When guests walk in, they enter a walk-in cocktail 'cloud,' where the air is infused with various spirits and mixed drinks at a 1:3 ratio. Powerful humidifiers keep the humidity at 140%, ensuring that the cloud saturates the air, and thus that the alcohol enters guests' bloodstream through the body's mucous membranes -- primarily the lungs and eyeballs.

Breathing liquor means bypassing the liver, which in turn means that you will get drunk faster: apparently 40% less alcohol will cause the same effect. This also means consuming 40% fewer calories.

Guests are asked to don special protective gear that looks like a poncho so that they they don't smell like, well, a boozy cloud.

The billowing booze also means guests can't see anything beyond three feet of them.

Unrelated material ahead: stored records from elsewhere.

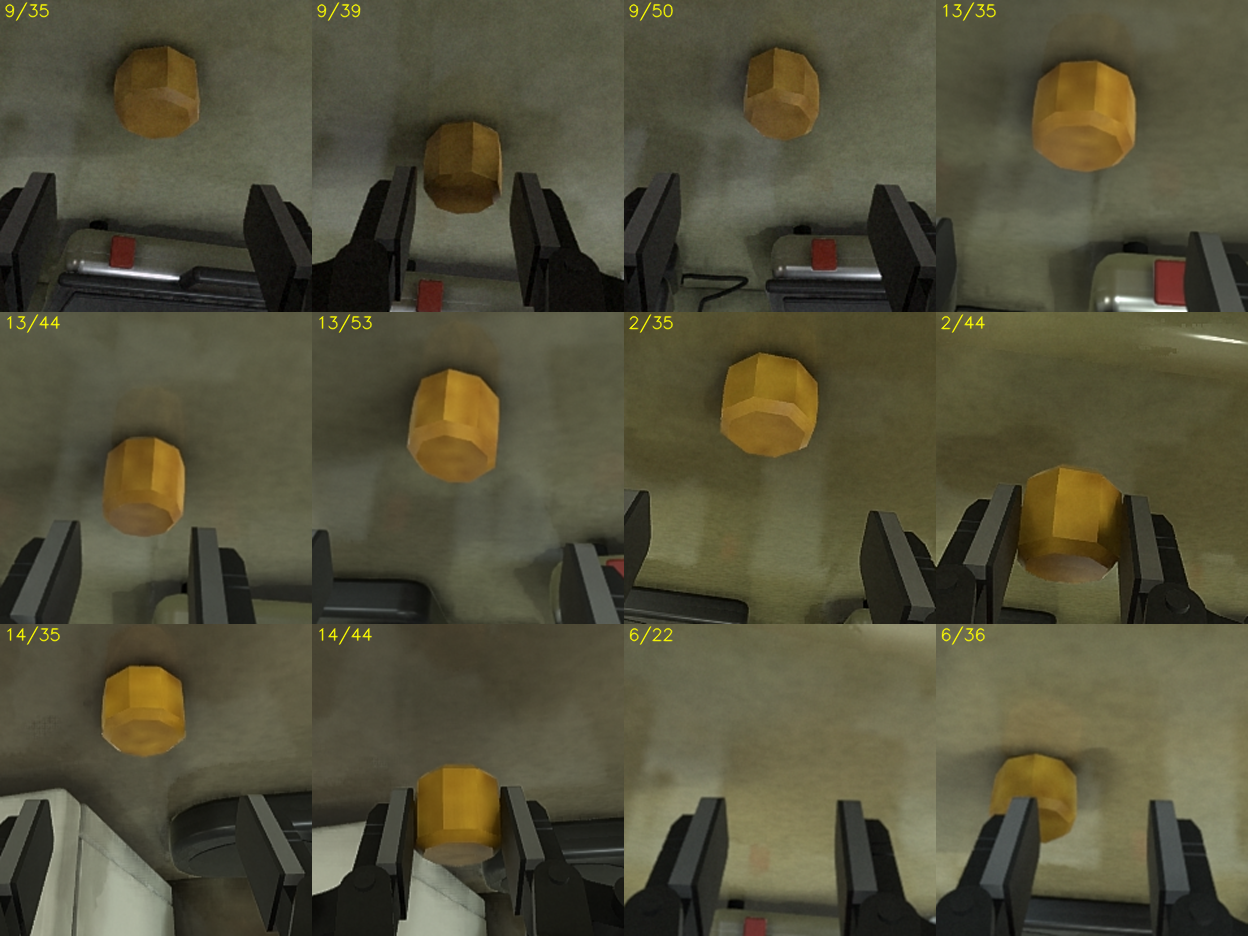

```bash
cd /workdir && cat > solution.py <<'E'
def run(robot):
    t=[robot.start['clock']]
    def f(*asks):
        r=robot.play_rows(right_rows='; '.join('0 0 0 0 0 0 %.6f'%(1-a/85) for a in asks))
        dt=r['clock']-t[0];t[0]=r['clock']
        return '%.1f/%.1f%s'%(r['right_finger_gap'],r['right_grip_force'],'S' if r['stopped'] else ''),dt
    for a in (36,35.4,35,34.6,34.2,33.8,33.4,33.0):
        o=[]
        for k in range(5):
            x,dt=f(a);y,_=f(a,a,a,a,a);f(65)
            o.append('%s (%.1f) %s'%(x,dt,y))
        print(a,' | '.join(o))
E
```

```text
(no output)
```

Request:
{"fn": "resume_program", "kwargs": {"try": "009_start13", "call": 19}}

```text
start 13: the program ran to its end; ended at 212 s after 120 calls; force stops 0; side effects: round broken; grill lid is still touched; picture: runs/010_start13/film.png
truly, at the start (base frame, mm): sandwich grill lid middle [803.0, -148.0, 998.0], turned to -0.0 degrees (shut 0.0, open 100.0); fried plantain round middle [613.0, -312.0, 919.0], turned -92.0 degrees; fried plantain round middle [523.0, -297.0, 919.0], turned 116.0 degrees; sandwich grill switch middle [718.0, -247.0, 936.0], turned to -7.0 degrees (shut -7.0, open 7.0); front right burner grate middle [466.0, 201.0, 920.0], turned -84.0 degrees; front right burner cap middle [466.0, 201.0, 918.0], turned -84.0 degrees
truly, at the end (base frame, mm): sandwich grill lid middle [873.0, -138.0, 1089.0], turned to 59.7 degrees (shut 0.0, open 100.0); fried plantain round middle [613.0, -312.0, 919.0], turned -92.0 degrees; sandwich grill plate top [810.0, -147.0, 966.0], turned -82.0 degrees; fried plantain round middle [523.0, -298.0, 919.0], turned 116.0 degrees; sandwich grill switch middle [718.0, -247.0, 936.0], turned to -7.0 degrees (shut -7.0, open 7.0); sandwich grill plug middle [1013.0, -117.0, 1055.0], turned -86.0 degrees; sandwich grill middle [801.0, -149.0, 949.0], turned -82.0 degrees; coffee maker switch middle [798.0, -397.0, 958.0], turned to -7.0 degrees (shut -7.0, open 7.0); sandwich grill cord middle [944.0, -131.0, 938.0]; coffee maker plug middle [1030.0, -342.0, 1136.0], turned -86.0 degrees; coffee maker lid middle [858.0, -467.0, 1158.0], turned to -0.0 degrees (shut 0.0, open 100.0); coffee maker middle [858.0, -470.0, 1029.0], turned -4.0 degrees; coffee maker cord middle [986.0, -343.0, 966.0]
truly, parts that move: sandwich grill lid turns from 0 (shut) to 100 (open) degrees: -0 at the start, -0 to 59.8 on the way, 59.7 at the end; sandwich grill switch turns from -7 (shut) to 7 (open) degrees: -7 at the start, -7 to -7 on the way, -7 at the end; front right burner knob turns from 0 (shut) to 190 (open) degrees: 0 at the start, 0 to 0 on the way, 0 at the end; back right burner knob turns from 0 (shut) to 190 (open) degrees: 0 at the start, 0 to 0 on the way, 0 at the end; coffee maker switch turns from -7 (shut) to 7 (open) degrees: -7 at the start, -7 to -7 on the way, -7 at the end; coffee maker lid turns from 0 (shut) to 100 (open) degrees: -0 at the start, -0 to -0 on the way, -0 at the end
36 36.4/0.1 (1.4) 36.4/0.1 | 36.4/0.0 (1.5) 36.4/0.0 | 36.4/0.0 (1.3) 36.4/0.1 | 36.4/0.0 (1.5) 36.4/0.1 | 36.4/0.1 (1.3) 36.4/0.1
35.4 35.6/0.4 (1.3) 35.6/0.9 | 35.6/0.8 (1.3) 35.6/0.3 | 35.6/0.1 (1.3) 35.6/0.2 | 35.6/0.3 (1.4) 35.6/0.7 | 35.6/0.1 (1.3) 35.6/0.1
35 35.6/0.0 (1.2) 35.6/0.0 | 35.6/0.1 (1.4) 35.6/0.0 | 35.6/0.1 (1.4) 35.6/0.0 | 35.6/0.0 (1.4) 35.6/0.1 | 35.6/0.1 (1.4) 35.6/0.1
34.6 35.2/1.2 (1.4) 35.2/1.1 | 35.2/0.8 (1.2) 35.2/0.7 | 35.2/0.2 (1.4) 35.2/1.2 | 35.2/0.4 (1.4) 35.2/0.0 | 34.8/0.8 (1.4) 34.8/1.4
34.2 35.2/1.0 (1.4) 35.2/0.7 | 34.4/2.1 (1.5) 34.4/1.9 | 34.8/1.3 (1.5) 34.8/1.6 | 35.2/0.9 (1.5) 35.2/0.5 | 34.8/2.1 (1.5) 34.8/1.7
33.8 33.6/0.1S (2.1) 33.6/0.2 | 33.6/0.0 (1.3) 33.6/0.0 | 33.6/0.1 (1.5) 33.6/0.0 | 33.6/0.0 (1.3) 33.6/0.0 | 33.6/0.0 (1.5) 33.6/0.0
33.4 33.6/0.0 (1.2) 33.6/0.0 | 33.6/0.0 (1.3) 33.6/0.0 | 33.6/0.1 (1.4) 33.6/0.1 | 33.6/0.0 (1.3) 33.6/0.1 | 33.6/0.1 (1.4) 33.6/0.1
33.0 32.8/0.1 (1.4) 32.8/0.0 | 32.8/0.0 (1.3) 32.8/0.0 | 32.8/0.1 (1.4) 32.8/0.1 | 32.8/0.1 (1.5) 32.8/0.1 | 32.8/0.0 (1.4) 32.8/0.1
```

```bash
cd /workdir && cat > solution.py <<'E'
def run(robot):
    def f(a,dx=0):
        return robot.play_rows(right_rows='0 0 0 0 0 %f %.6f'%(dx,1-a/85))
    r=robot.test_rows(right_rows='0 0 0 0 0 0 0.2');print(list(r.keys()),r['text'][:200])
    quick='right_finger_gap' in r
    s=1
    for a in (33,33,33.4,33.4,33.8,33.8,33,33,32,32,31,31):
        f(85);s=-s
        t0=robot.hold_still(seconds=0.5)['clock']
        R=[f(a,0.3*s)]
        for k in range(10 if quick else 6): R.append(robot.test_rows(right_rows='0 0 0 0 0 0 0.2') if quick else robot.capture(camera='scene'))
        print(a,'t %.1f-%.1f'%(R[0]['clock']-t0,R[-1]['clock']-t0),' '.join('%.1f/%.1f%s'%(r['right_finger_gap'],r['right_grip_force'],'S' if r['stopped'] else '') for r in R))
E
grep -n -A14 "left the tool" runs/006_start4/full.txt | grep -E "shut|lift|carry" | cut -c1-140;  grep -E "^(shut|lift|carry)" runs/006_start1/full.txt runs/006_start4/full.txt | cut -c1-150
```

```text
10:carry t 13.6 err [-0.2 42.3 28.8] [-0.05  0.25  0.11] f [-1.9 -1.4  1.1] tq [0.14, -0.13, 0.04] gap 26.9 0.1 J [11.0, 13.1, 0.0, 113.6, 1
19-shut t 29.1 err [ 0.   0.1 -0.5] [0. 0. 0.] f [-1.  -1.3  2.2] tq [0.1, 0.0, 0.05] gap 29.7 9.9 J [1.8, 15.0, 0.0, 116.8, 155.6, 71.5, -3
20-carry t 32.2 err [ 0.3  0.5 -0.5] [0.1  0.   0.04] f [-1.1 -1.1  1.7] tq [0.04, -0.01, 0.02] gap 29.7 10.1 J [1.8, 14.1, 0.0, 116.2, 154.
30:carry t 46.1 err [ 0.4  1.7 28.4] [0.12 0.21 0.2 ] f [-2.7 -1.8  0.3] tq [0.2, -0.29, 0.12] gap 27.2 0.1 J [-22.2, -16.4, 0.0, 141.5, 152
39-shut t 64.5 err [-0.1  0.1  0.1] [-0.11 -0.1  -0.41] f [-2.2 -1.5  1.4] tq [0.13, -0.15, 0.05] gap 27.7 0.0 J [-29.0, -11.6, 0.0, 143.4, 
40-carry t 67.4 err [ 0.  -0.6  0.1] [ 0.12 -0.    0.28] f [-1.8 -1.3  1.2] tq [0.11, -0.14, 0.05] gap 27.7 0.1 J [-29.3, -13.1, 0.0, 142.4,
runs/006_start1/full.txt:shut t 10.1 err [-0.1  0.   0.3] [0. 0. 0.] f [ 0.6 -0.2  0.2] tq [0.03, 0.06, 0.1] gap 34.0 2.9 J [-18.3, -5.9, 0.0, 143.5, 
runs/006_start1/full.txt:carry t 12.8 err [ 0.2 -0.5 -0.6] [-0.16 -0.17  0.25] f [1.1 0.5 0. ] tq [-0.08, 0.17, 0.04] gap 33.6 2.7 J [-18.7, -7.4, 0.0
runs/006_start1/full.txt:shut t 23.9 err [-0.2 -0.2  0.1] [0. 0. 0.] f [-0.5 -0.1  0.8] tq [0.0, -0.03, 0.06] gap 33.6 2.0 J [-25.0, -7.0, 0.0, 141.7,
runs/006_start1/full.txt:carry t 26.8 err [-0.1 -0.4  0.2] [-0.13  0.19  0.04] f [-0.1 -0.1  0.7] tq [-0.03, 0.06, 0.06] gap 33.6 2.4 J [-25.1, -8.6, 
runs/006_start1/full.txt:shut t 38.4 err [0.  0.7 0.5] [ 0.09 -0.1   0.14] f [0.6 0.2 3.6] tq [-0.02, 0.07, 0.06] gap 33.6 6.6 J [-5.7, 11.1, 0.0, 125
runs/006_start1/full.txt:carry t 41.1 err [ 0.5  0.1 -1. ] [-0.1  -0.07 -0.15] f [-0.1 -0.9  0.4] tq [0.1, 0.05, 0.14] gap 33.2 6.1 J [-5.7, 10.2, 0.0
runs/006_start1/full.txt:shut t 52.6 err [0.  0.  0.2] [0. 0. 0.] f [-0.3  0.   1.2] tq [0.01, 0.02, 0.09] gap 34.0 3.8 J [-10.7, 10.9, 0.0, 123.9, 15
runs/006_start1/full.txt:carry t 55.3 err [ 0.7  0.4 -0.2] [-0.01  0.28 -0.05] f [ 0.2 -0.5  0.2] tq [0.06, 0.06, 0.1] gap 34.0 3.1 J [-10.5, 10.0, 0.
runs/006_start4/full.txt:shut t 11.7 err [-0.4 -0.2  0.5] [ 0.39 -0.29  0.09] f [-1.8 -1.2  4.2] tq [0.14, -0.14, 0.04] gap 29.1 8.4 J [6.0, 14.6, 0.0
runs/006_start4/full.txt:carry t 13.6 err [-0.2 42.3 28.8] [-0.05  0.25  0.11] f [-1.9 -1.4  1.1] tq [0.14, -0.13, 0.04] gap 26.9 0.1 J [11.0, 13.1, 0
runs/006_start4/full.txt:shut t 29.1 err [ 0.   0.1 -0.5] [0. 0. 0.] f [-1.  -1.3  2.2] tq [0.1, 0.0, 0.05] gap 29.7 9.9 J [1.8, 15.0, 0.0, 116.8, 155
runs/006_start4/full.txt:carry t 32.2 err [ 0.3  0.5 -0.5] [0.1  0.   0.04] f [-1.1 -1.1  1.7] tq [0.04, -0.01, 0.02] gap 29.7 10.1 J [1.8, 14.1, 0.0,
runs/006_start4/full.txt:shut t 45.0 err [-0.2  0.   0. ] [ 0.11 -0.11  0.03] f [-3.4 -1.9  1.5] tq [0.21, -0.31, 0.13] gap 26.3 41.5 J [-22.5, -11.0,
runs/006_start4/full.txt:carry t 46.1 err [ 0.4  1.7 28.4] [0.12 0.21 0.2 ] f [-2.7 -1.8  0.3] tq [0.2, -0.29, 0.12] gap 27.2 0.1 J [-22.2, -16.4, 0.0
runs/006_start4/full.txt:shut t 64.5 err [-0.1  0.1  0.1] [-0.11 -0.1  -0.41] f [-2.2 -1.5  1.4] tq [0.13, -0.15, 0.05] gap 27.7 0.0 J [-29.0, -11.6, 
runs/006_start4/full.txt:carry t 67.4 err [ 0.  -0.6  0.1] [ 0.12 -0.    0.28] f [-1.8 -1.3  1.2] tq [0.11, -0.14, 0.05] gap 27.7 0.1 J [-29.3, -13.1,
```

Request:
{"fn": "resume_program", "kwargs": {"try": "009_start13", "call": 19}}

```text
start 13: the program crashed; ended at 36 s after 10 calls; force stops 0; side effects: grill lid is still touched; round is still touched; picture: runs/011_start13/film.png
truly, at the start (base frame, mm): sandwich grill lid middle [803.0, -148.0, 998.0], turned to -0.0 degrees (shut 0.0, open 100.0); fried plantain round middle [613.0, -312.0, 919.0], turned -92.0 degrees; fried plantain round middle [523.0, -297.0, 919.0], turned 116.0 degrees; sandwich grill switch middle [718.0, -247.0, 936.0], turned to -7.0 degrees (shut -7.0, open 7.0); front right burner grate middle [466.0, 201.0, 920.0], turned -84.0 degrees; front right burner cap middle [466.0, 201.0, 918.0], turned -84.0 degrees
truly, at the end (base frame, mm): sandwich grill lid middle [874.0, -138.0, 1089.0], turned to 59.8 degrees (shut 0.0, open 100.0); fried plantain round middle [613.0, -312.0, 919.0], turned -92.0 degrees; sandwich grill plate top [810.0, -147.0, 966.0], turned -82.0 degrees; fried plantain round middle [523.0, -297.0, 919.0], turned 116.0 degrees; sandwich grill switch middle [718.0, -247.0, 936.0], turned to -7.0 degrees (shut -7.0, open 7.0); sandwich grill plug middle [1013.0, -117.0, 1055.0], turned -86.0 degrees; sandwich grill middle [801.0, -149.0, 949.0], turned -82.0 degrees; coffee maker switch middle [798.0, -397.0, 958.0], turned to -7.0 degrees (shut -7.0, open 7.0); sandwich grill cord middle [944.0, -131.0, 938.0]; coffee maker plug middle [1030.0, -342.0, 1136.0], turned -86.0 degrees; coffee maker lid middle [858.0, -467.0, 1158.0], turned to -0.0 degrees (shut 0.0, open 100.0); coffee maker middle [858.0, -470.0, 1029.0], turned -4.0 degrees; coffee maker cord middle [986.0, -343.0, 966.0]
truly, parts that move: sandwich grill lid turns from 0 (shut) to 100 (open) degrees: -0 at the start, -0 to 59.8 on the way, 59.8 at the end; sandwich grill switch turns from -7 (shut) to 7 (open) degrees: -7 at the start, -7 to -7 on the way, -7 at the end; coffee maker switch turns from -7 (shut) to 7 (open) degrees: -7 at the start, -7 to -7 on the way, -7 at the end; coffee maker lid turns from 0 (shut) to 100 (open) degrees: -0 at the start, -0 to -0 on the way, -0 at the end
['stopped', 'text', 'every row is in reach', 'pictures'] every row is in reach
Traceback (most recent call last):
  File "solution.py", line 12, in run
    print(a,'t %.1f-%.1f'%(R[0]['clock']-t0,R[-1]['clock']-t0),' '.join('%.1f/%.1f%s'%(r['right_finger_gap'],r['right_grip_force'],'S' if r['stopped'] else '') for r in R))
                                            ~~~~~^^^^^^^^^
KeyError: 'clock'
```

The bar worked with respiratory scientists and chemists to calculate the maximum amount of time it's safe for people to stay inside of the cloud. Guests can stay inside the cloud for no longer than one hour.

Apparently, 40 minutes in the cloud absorbs the equivalent of having one large drink the old-fashioned way.

Located on the site of a former monastery and next to both an ancient Gothic cathedral and Borough Market, one of London's most famous food markets, the bar was inspired by both the medieval history and the fresh produce surrounding it.

Sam Bompas, co-director of the company behind the bar, describes it as 'a sci-fi fantasy where meteorology and mixology collide' and 'Disney meets De Sade in Barbarella's castle by way of Medieval Times with flagons of ale!'

The creepy interior is described as 'Miami Deco' and 'faux-medieval.' Apparently, there's a live albino python in the ladies' room and an in-house medium.

Drinks are also served the old fashioned way, in a glass (though the bar is thinking of introducing a human skull vessel), meaning that you can double fist by breathing and drinking.

Their drinks, like the aptly-named Friar Tucker, are comprised entirely of spirits and beers made by monks (like Chartreuse, Benedictine, Trappist beer and Buckfast), as well as produce from the market.